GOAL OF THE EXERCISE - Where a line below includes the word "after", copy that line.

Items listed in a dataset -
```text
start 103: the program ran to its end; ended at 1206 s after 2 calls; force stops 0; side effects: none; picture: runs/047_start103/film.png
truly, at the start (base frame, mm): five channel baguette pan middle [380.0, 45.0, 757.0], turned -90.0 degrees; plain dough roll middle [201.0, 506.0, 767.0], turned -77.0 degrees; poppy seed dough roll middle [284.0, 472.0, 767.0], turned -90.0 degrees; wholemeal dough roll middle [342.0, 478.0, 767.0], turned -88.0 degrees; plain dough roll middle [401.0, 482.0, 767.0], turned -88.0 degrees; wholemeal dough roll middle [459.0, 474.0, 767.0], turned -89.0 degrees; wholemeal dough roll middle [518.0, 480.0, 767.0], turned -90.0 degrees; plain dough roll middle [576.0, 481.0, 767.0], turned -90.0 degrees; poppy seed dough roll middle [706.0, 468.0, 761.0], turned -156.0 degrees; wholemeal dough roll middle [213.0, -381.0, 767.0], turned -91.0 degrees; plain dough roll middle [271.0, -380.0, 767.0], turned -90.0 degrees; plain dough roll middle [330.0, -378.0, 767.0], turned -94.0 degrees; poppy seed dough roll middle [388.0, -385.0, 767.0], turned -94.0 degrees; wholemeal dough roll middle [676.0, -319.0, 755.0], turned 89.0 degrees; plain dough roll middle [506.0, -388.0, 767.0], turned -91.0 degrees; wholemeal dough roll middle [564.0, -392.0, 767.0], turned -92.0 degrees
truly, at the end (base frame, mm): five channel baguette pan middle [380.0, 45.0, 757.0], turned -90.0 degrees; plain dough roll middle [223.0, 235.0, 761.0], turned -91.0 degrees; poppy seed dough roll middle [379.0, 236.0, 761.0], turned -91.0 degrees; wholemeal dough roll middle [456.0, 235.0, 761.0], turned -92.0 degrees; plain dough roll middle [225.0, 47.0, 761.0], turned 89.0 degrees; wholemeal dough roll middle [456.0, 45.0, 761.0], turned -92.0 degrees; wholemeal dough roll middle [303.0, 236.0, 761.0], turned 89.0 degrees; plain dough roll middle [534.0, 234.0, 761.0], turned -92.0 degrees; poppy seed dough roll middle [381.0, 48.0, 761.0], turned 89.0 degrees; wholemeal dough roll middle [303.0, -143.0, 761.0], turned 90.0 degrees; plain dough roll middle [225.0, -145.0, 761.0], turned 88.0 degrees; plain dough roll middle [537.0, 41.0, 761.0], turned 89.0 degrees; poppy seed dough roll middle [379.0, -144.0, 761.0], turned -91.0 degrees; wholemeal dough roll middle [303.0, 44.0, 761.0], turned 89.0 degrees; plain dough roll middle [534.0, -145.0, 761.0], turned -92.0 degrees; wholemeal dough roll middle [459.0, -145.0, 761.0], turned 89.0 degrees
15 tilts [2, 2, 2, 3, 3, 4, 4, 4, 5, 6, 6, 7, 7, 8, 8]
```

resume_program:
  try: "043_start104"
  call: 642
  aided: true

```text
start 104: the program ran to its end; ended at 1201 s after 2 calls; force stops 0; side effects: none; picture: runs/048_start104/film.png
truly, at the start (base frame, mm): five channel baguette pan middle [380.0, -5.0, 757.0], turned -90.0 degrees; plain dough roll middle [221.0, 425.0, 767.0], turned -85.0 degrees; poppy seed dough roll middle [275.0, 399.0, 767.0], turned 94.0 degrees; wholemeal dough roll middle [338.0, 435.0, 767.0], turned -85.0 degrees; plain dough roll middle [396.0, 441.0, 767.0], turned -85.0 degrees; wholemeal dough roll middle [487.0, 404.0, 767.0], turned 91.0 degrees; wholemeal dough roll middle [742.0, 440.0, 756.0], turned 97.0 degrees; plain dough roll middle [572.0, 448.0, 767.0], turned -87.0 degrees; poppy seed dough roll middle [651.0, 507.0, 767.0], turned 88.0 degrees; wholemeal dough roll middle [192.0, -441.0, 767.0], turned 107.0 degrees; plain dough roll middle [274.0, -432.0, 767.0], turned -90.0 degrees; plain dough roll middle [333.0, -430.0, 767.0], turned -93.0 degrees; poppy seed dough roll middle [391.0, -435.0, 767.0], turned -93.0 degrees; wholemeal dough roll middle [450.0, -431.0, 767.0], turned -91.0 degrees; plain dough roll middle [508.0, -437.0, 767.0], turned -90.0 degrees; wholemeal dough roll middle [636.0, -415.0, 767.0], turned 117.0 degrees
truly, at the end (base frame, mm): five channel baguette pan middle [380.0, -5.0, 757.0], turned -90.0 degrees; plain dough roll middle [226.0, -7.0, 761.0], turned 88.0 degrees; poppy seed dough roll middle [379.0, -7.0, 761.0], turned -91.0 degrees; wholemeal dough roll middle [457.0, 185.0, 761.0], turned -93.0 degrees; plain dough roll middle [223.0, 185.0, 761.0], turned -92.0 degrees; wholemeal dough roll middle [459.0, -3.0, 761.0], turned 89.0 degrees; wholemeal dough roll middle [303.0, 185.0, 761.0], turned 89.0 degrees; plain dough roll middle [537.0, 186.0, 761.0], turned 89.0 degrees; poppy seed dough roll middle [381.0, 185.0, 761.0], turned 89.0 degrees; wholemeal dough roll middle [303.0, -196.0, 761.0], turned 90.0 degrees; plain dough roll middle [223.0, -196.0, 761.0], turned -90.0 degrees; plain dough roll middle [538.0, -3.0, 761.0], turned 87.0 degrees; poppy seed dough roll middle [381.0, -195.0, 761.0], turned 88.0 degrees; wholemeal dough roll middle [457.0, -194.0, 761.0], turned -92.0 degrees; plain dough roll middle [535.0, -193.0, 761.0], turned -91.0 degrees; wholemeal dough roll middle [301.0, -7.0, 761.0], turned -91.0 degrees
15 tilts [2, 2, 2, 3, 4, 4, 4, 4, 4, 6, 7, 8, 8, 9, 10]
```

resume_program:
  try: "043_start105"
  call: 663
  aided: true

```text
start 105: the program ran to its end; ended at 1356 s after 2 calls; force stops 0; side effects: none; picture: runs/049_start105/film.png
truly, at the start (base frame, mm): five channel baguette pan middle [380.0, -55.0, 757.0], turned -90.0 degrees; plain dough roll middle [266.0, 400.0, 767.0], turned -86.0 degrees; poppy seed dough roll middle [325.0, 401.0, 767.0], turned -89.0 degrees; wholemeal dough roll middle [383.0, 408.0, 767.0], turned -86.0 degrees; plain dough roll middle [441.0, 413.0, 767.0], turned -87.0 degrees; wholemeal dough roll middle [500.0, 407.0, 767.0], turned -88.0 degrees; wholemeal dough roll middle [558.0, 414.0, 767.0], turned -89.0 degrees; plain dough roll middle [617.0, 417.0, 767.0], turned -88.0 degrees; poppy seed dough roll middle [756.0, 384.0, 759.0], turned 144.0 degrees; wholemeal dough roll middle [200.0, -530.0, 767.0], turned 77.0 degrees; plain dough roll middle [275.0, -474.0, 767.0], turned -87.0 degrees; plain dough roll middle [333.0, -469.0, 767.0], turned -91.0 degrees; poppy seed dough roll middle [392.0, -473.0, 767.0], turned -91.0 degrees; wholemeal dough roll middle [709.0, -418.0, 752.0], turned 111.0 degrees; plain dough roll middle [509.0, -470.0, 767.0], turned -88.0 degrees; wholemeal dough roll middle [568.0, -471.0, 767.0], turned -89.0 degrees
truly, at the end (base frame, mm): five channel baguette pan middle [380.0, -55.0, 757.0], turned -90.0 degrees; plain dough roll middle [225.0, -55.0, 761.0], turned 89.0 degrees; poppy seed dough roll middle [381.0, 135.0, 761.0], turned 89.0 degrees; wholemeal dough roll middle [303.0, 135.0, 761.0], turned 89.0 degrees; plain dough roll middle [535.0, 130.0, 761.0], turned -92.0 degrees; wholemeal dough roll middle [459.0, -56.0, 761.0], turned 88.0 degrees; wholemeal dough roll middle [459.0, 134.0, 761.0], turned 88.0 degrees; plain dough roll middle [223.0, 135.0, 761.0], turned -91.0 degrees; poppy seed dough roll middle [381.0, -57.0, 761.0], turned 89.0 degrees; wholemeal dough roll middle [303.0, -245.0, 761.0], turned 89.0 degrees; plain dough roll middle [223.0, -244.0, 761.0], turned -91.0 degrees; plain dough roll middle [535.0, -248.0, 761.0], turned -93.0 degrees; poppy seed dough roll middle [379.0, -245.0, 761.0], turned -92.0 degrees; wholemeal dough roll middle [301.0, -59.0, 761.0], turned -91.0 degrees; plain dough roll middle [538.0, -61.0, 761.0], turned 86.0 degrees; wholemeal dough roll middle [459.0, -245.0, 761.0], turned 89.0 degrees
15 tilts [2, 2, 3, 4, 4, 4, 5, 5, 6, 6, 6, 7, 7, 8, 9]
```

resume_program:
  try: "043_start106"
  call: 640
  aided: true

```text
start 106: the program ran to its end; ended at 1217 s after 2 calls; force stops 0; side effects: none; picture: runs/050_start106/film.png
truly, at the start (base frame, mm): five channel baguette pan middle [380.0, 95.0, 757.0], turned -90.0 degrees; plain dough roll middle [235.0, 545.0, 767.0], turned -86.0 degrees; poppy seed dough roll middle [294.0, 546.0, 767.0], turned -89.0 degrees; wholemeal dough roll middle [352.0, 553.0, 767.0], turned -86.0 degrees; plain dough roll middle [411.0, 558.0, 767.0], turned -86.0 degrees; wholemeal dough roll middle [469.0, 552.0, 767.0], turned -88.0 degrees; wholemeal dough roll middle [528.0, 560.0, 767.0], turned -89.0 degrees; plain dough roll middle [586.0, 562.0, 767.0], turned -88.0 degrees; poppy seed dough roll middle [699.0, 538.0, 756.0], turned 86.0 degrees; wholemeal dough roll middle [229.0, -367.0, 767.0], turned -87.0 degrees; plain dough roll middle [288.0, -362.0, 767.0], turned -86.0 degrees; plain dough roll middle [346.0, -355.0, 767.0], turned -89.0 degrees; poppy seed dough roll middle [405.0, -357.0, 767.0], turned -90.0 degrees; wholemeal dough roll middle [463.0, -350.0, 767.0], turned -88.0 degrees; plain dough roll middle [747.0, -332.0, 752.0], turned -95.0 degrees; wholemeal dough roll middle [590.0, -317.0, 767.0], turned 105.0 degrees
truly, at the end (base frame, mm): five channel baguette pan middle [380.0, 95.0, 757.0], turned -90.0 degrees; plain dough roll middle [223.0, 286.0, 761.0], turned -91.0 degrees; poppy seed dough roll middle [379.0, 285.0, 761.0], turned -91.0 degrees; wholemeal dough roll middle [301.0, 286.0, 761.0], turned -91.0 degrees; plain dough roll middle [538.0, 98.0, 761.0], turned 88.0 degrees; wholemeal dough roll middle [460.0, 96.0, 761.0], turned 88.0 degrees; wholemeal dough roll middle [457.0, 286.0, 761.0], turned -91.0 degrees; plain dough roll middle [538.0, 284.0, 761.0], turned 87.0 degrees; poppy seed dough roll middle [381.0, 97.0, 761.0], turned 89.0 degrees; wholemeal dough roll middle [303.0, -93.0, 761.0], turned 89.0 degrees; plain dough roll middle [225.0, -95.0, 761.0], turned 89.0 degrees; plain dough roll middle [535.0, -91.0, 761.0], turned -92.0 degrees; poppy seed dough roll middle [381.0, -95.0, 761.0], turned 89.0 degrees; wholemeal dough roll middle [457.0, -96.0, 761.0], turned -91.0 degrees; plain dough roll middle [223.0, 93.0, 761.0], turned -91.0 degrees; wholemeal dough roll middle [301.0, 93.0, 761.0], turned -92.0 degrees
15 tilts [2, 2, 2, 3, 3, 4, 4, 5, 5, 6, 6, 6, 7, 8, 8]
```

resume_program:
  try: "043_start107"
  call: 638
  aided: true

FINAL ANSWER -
start 103: the program ran to its end; ended at 1206 s after 2 calls; force stops 0; side effects: none; picture: runs/047_start103/film.png
start 104: the program ran to its end; ended at 1201 s after 2 calls; force stops 0; side effects: none; picture: runs/048_start104/film.png
start 105: the program ran to its end; ended at 1356 s after 2 calls; force stops 0; side effects: none; picture: runs/049_start105/film.png
start 106: the program ran to its end; ended at 1217 s after 2 calls; force stops 0; side effects: none; picture: runs/050_start106/film.png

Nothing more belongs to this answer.